Tuesday, May 1, 2012

Rabbit Rabbit Rabbit


Rabbits hot and rabbits cold,
Rabbits new and rabbits old,
Rabbits tender, rabbits tough,
Never can we have enough!

Rabbit
Rabbit
Rabbit




 Saying Rabbit three times (only heathens say it twice) upon waking . . . before you utter any other word . . . on the first day of a month is supposed to bring good luck the whole month long.  Some people believe saying it the first day of the year is good enough to bring luck all year long.



Holy bun bun . . . what if you forget?  Will you have a month filled with disasters, drama and other horrible things?  I can’t vouch for the effectiveness of this, but if you say "tibbar tibbar tibbar" . . . psssst that's rabbit x3 backwards . . . as you’re falling asleep that should reverse the curse.



The "rabbit, rabbit, rabbit" phrase originated in England.  It’s difficult to determine when people started rabbitting on the first day of the month but it can be found in print from as far back as 600 years ago. 

Like the black cat her in America, in England bunnies are considered to be a symbol of bad luck.  Woe to the person who has a bunny hop across their path!

According to English tradition, to ensure good luck one should say ‘Rabbits' three times just before going to sleep on the last day of the month, and then ‘Hares' three times on waking the next morning"

The custom continues here in North America . . . especially on the east coast.  Documentation of the shouting out rabbit can be found in American literature from 1800’s. 

There are many variations . . . some say ‘black rabbit’, some say ‘white rabbit’, some say ‘bunny bunny’ and so on and so forth.  Does the actual phraseology matter?  I can’t say . . . take your chances.
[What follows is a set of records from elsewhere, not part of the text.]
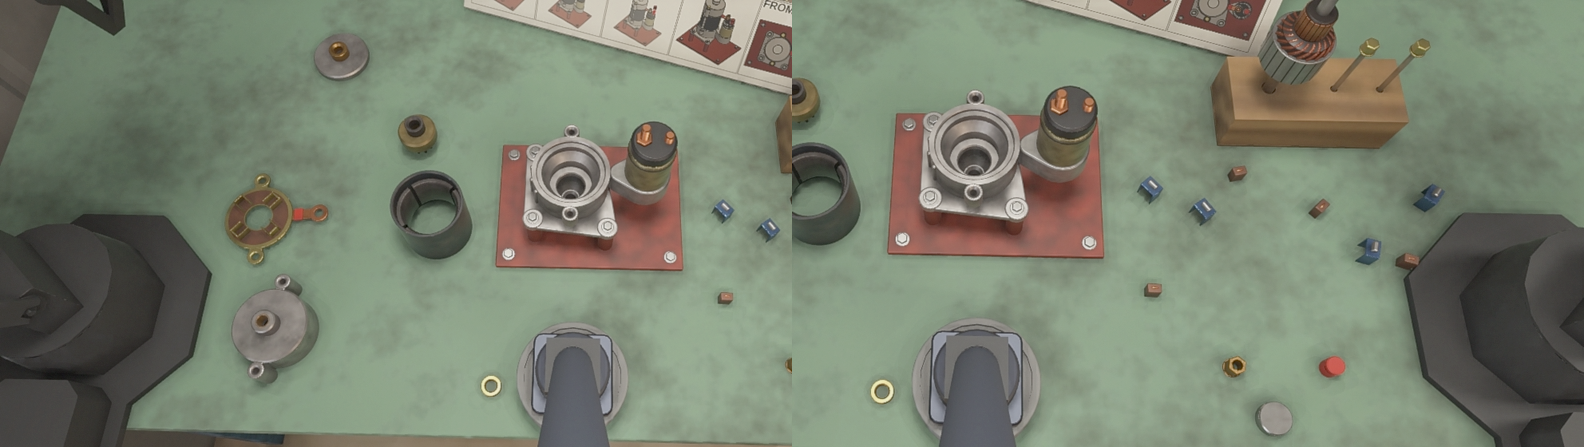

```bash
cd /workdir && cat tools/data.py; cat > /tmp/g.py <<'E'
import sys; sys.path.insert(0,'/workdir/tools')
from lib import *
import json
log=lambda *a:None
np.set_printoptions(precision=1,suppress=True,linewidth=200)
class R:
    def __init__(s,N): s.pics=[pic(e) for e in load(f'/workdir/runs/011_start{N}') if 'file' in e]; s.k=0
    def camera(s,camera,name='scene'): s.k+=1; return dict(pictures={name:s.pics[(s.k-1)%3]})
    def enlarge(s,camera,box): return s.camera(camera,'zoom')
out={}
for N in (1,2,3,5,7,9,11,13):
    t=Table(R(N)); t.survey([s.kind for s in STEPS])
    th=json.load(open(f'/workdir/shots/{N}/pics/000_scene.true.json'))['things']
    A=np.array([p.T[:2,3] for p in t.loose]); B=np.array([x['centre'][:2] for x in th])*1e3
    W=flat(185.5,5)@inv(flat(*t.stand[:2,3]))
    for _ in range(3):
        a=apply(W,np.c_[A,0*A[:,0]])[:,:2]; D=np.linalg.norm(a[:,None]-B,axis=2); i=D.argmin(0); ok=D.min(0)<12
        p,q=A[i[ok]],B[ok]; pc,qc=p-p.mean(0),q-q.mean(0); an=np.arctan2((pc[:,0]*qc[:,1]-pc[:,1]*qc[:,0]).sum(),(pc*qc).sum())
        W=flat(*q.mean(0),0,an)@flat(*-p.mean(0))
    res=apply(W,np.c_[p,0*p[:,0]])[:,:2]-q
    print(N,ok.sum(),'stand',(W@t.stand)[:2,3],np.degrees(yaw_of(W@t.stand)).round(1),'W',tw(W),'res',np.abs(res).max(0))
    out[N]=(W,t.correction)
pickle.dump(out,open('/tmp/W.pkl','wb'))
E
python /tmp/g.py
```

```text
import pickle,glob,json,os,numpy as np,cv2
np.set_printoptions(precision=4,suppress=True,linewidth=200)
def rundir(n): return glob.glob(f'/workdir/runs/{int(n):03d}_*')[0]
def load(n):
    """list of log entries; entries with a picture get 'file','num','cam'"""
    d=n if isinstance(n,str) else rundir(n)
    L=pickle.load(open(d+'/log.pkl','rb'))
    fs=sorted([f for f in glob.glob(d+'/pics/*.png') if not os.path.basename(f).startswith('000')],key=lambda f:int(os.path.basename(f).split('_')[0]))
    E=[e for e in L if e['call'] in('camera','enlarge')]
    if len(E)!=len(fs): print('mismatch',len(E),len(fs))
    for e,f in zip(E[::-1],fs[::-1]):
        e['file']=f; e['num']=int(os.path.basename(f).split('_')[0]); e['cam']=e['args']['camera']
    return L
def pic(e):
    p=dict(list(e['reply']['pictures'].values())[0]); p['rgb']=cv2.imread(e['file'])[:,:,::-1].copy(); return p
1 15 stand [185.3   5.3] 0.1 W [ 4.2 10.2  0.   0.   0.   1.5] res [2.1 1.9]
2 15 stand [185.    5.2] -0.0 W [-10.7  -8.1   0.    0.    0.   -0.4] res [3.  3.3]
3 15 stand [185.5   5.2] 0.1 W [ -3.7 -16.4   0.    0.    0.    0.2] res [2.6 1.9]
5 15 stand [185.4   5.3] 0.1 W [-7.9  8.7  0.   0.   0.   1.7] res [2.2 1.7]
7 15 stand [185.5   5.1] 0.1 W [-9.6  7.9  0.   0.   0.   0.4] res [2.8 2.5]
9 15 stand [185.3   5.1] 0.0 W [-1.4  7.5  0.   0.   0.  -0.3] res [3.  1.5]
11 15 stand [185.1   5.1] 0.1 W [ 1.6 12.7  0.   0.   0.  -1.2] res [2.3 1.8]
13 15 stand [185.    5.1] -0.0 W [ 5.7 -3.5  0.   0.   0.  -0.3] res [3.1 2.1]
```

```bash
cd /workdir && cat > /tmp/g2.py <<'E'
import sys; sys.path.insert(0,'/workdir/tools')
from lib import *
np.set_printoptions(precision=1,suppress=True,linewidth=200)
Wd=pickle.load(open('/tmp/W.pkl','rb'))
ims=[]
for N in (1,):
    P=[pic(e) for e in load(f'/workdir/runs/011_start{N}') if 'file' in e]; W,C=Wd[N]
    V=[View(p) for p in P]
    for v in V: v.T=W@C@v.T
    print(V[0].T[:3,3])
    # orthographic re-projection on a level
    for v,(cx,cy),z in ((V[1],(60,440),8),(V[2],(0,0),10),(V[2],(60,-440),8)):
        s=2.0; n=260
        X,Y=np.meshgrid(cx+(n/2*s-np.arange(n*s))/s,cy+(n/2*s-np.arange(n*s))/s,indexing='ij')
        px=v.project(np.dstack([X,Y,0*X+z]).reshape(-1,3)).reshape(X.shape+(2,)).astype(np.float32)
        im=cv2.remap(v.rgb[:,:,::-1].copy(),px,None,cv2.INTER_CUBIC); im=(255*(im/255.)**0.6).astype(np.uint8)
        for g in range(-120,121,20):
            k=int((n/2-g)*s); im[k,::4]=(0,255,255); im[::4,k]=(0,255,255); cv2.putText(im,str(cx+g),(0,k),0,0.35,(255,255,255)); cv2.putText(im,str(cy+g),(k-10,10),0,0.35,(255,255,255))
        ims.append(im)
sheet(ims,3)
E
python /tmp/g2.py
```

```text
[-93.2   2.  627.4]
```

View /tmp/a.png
The ritual continues into the digital age . . . good fortune can be had to those who Tweet or Facebook ‘rabbit rabbit rabbit” on the first day of every month!  

Lotsa luck with that!






Haluski (Pan-Fried Cabbage and Noodles)

Haluski is a pan fried dish that my grandmother used to make of butter, onion, cabbage and noodles. To me its comfort food . . . mmm, mmm, good.

4 Cups Wide Egg Noodles
1/2 Cup Butter
2 Cups Sliced Sweet Onions, About 1/8 Inch Thick
6 Cups Cabbage, Sliced Thin
1 Teaspoon Caraway Seeds (Optional)
1/2 Teaspoon Salt
Pepper
2 Cups Cottage Cheese

Cook egg noodles according to package directions, then drizzle with a bit of oil to prevent the noodles from sticking together and set aside.
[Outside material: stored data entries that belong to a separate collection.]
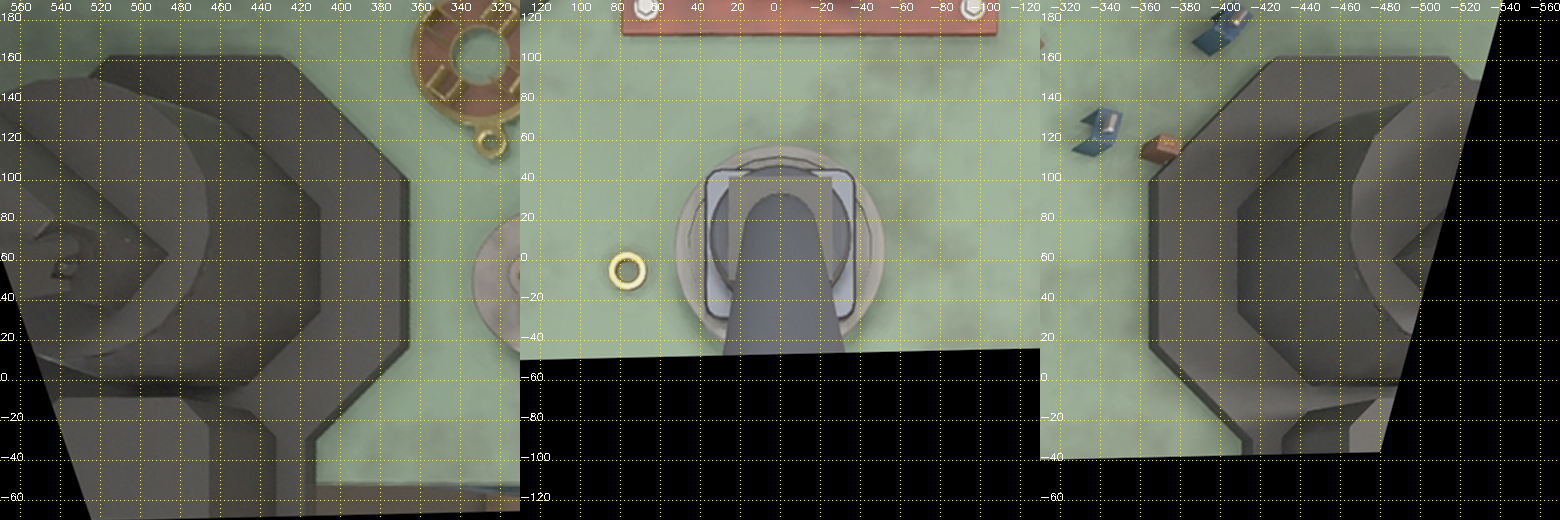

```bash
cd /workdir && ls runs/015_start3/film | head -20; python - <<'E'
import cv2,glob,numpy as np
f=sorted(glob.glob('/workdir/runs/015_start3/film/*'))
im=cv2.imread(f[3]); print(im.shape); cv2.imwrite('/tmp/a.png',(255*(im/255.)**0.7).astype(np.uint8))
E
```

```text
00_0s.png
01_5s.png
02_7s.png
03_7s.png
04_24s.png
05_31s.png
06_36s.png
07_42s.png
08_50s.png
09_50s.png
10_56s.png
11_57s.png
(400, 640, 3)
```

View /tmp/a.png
While noodles are cooking, melt butter in large deep skillet over medium-low heat.

Add onion and sauté, stirring occasionally for about 5 to 10 minutes, or until softened and just beginning to turn golden.

Add cabbage to skillet, stirring well to incorporate with onion, and sauté for about 5 minutes, stirring occasionally.

Stir in caraway seeds if using, then cover, reduce heat to low, and let simmer for 5 to 10 minutes.

Turn heat back to medium, add cooked noodles, salt and pepper, and stir well until noodles are heated though.

Remove from heat and stir in cottage cheese.

Adjust seasoning if necessary and serve hot.